Голод, дизентерия и гнус оказались бессильны — Даша росла. В пять лет она стала сиротой, но не узнала об этом, так как мать свою от других людей не отличала. Когда на далекую каторгу пришла Советская власть, Даше исполнилось двенадцать, она умела читать, писать, курить, пить и в рукопашной не уступала взрослой женщине, а если нападала первой, то могла и мужика завалить.
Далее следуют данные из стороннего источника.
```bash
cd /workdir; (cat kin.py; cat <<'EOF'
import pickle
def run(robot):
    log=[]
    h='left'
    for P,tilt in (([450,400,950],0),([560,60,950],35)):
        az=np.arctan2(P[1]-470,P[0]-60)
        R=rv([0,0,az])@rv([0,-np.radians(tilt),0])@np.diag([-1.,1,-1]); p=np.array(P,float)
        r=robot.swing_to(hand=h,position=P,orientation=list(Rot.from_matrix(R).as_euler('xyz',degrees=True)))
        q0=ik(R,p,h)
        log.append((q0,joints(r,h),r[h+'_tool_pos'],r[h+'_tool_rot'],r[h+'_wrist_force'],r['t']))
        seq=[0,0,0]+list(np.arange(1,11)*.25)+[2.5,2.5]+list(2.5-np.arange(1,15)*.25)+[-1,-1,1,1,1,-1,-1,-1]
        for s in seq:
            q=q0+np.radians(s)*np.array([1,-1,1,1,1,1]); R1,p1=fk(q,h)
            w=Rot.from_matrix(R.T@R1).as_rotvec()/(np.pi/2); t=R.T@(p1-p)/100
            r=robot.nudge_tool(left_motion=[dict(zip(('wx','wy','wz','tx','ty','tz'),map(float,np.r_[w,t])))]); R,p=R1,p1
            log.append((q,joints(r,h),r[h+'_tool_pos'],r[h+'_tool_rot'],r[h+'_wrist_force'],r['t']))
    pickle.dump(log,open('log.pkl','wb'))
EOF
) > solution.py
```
В Москву пятнадцатилетняя Даша приехала с веселой компанией, которую в Ростове целый год почему-то называли бандой. Стоило Даше на мужчину посмотреть, как его тянуло на подвиги, перечень которых имеется в уголовном кодексе. Кличку она носила ласковую — Паненка, уголовный розыск уже располагал ее приметами. В двадцать втором году, составляя справку по группе, арестованной за разбойные нападения на Потылихе, субинспектор Мелентьев писал: “По непроверенным данным, в банде была девица по кличке Паненка, однако никто из фигурантов и потерпевших показаний на нее не дал. Приметы: на вид восемнадцать-девятнадцать лет (возможно, моложе), рост средний, волосы русые, стрижены коротко, глаза светлые, к вискам приподнятые, нос прямой, губы полные, лицо овальной правильной формы. При знакомстве девица представляется студенткой, одевается чисто. Особые приметы: картавит. Предупреждения: при задержании может оказать серьезное сопротивление, не исключено наличие огнестрельного оружия”.

Жизнь предлагала Даше выбор богатый: если уголовный розыск не доберется, то из ревности кто-нибудь из фартовых ребятишек зарежет. И не было бы счастья, да несчастье помогло. Дашу увидел Корней. Редко он выбирался, тут, видно, черт расшалился, толкнул легонечко, и заглянул Корней как-то днем в ресторан “Эльдорадо”, что на Тверском бульваре. Сидел он скромно, кушал обед из трех блюд за один рубль тридцать копеек, вроде все внимание в тарелку, но по привычке, хотя опасаться нечего — нет за ним ни капелюшечки, ни крошечки, — вновь пришедших оглядывал внимательно... Корней уже кофий заканчивал, когда увидел Леву Натансона, известного среди деловых людей под кличкой Алмаз. Кличка была дана за то, что до семнадцатого года Лева торговал копями да приисками, потом опустился, стал продавать камни в розницу. Натансон, как ему по профессии и полагается, одет был “я проездом из Парижа” — и запонки, и булавка в галстуке настоящие. Должен же клиент после сделки с Левой за свои кровные хоть что-нибудь стоящее вспомнить.

Алмаз шел пританцовывая, узнав Корнея, лицом опал, стал лаковые штиблеты по ковровой дорожке приволакивать.

— Папашка, что с тобой? — весело спросила Даша, шедшая с ним под руку, и рассмеялась. Из-за этой рассыпавшейся пригоршни серебра все и произошло. Не бросила бы Даша свой смех ресторанному залу под ноги, и Корней бы взгляда не поднял, не увидел бы.

Лева приблизился к столику Корнея медленно, смотреть не смел: сочтет нужным, сам поздоровается.

Корней не сводил тяжелого взгляда с Даши, кивнул, и Лева сломался в поклоне. Даша удивленно подняла брови, оглядела незнакомца и вновь рассмеялась.

— Подойди, любезный, — поднося к губам чашку кофе, сказал Корней. — Позже. Один, — он произнес все слова раздельно, негромко, но очень четко.